Persistence of Zero Sets

TL;DR

This paper introduces a cohomotopy-based framework to analyze the persistent properties of zero sets of continuous maps, offering improved descriptive power and computability over existing methods.

Contribution

It develops a novel cohomotopy group approach to characterize zero set persistence, enhancing both theoretical understanding and practical computability.

Findings

Cohomotopy groups fully determine zero set properties within certain dimensions.

Persistence modules of cohomotopy groups lead to new, more powerful diagrams.

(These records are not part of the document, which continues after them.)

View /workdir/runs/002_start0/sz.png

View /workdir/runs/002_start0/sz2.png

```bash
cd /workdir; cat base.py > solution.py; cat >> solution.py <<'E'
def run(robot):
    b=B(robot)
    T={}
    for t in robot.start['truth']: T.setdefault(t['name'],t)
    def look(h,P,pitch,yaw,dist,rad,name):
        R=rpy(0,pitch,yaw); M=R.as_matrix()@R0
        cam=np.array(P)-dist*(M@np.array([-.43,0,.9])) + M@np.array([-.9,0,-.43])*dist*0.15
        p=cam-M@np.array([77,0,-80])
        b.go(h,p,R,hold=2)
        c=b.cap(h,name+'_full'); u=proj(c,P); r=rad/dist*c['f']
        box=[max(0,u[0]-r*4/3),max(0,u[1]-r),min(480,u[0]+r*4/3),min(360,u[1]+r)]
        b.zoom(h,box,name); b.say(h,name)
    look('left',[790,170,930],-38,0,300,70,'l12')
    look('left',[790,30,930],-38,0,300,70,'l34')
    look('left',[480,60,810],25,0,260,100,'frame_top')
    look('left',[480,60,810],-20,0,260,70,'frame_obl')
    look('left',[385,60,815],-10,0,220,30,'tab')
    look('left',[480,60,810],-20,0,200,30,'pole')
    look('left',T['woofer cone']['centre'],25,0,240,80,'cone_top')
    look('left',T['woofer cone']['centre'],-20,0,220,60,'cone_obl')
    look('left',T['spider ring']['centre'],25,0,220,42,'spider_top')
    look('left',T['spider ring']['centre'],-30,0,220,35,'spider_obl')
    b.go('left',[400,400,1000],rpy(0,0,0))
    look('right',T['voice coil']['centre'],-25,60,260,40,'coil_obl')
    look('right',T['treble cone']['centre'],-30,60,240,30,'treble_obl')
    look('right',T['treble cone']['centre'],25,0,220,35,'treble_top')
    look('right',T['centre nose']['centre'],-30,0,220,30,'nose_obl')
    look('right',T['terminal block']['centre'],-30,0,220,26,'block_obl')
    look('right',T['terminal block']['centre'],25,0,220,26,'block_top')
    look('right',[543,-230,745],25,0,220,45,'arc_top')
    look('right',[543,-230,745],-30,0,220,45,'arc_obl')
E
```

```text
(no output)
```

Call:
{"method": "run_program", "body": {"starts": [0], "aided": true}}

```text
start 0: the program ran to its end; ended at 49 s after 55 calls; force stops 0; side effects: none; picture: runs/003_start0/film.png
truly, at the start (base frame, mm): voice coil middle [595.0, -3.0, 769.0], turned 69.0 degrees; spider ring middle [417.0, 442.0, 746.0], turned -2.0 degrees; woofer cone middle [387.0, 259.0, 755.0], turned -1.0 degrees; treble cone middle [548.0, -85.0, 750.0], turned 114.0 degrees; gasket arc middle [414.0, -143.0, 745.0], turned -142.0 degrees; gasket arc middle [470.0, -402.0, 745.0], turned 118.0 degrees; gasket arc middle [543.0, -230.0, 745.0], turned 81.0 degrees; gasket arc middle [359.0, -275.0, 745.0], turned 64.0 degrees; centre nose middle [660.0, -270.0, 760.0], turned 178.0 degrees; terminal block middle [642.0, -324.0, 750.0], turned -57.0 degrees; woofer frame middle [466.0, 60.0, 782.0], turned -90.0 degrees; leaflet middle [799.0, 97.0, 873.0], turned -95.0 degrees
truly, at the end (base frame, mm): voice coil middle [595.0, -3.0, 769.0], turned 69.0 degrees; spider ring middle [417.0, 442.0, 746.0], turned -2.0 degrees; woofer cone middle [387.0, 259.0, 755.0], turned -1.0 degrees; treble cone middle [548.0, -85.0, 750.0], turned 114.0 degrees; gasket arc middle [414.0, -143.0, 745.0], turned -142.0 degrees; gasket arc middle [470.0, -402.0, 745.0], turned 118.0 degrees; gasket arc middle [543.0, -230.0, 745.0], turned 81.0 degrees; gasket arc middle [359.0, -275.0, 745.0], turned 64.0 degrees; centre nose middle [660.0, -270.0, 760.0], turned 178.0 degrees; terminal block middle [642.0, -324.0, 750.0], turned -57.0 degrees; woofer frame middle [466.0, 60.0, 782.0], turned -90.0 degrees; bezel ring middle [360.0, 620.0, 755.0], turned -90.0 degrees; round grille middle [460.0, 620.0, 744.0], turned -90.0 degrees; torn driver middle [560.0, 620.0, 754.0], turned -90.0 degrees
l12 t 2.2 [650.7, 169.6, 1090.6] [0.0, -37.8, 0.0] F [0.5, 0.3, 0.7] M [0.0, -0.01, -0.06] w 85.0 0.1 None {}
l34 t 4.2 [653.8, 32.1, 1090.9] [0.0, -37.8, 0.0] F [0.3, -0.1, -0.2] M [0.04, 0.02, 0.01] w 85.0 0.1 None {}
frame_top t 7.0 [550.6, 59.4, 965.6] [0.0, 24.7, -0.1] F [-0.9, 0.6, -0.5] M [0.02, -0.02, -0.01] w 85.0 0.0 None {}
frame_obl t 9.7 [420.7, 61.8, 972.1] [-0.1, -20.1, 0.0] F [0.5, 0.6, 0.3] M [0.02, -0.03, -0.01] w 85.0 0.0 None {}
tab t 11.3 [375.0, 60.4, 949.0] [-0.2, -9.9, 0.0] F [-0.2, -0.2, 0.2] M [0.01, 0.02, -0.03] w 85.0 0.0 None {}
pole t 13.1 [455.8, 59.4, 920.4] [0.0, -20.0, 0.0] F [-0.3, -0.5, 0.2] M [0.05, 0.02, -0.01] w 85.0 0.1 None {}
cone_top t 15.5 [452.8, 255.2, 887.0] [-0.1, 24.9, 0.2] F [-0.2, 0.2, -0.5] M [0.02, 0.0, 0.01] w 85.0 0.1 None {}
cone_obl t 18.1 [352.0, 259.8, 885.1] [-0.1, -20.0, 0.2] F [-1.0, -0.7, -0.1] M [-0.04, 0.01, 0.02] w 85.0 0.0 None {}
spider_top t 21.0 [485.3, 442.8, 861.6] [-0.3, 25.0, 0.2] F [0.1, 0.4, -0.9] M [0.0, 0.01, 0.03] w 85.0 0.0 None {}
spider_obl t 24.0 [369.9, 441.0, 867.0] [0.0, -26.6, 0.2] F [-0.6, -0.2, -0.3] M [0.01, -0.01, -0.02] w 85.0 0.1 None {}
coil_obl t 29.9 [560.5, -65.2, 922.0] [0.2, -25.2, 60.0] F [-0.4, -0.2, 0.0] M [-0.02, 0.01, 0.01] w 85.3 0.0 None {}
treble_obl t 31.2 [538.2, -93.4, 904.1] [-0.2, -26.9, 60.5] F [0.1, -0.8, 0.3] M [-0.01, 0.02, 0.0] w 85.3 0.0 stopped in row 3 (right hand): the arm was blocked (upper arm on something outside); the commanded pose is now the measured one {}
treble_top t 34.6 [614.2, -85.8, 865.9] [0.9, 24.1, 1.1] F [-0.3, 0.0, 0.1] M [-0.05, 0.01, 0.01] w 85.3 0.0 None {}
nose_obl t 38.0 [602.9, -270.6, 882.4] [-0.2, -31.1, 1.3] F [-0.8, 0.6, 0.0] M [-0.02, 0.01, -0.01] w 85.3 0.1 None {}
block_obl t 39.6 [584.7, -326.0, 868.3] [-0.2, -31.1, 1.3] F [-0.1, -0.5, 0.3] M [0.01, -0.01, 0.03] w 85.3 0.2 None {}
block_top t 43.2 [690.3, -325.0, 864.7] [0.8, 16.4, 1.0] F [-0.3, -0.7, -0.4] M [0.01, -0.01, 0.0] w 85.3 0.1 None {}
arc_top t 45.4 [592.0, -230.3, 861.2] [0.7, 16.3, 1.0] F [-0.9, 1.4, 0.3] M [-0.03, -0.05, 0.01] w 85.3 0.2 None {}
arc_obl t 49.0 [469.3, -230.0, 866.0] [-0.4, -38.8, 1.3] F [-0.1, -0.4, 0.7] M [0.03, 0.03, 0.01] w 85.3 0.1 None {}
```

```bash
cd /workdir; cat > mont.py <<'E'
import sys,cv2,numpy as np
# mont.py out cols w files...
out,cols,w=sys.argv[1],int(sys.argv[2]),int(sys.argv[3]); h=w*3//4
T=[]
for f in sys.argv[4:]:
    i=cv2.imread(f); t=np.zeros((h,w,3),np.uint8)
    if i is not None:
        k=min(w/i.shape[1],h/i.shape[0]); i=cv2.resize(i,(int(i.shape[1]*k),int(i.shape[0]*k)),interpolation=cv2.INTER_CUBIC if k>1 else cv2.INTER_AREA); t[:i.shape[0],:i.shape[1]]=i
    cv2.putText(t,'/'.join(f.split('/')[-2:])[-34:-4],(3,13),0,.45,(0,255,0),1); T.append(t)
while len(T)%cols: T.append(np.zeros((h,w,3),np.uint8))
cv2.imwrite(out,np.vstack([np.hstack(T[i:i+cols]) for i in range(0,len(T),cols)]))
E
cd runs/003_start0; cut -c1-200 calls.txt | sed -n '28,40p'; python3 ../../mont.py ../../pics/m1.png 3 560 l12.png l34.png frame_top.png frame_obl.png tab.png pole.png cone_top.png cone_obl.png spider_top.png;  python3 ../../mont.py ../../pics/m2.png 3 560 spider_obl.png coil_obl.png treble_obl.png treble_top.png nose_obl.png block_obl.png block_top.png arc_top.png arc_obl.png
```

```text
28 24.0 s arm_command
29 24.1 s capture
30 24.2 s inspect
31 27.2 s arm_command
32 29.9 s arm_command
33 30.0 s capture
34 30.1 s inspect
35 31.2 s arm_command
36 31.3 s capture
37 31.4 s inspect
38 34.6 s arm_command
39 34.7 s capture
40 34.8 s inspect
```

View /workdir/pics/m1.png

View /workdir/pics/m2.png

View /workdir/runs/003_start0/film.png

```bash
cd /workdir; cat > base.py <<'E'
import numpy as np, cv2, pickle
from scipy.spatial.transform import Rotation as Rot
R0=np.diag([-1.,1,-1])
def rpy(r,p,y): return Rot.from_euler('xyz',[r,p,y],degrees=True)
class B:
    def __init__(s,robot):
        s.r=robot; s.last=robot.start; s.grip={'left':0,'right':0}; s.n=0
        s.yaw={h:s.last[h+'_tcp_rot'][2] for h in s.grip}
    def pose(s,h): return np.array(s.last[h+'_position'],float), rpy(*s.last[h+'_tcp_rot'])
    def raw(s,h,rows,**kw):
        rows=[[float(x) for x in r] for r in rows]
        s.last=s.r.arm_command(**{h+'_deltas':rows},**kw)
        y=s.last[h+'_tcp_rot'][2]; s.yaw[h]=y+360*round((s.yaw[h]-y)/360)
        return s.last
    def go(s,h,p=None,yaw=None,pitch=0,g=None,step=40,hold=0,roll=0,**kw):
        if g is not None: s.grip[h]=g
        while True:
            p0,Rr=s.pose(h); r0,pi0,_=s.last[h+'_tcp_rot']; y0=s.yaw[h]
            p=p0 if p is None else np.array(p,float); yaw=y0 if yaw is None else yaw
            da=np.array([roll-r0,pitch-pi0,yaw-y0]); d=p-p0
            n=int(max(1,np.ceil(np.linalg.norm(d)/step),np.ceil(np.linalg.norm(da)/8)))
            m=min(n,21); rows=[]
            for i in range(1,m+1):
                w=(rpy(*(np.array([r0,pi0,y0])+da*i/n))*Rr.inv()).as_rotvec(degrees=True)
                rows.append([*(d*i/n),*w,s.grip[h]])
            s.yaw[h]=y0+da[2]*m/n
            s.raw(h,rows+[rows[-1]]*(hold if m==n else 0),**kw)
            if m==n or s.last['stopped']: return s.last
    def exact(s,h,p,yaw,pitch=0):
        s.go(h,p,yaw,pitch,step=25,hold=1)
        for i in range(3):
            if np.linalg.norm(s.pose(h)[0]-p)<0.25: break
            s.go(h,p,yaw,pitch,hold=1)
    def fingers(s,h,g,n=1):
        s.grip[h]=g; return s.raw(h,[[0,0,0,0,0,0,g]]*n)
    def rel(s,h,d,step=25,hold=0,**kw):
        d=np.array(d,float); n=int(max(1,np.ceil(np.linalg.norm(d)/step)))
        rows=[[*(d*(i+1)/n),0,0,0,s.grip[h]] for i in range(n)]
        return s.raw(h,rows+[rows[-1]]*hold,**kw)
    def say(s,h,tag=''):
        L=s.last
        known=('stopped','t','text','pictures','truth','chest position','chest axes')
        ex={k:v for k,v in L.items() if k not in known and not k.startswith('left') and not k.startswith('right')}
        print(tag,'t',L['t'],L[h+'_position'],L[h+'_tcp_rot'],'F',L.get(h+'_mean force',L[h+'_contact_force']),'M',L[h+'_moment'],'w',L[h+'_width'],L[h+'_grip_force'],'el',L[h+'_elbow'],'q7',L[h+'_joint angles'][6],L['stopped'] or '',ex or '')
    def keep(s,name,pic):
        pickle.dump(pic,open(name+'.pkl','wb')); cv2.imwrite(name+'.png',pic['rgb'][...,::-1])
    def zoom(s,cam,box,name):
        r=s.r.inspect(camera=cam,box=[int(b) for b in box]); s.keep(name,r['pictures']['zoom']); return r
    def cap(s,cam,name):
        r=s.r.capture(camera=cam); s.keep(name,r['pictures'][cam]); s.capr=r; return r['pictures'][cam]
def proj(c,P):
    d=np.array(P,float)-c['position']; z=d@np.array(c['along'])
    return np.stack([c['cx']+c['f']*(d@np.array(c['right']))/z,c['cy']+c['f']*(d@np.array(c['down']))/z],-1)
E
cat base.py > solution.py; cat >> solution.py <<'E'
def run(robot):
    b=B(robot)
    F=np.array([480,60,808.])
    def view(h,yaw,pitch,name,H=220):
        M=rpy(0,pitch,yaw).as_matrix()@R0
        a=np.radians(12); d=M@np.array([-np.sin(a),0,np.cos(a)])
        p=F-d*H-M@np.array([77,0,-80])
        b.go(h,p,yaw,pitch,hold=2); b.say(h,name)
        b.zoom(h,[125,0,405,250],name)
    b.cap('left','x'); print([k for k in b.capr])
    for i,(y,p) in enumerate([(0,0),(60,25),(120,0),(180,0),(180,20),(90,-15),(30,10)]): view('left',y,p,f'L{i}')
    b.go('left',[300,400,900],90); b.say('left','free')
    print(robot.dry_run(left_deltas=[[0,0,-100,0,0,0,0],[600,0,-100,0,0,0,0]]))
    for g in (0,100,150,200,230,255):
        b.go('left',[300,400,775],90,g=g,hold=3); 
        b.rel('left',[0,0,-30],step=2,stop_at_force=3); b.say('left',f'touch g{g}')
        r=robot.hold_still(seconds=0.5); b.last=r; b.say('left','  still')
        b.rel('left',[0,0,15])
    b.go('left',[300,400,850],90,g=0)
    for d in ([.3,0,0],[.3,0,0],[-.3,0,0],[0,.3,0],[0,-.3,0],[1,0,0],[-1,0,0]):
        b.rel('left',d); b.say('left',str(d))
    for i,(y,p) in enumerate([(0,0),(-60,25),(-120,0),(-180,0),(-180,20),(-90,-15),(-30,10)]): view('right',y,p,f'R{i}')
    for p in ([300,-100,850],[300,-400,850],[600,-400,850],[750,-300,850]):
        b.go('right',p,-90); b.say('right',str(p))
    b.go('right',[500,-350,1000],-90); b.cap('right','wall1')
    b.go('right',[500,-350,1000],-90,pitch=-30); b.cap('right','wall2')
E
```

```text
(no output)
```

The approach is optimal when considering gradients of zero sets.

Abstract

We study robust properties of zero sets of continuous maps $f:X\to\mathbb{R}^n$. Formally, we analyze the family $Z_r(f)=\{g^{-1}(0):\,\,\|g-f\|<r\}$ of all zero sets of all continuous maps $g$ closer to $f$ than $r$ in the max-norm. The fundamental geometric property of $Z_r(f)$ is that all its zero sets lie outside of $A:=\{x:\,|f(x)|\ge r\}$. We claim that once the space $A$ is fixed, $Z_r(f)$ is \emph{fully} determined by an element of a so-called cohomotopy group which---by a recent result---is computable whenever the dimension of $X$ is at most $2n-3$. More explicitly, the element is a homotopy class of a map from $A$ or $X/A$ into a sphere. By considering all $r>0$ simultaneously, the pointed cohomotopy groups form a persistence module---a structure leading to the persistence diagrams as in the case of \emph{persistent homology} or \emph{well groups}. Eventually, we get a descriptor of persistent robust properties of zero sets that has better descriptive power (Theorem A) and better computability status (Theorem B) than the established well diagrams. Moreover, if we endow every point of each zero set with gradients of the perturbation, the robust description of the zero sets by elements of cohomotopy groups is in some sense the best possible (Theorem C).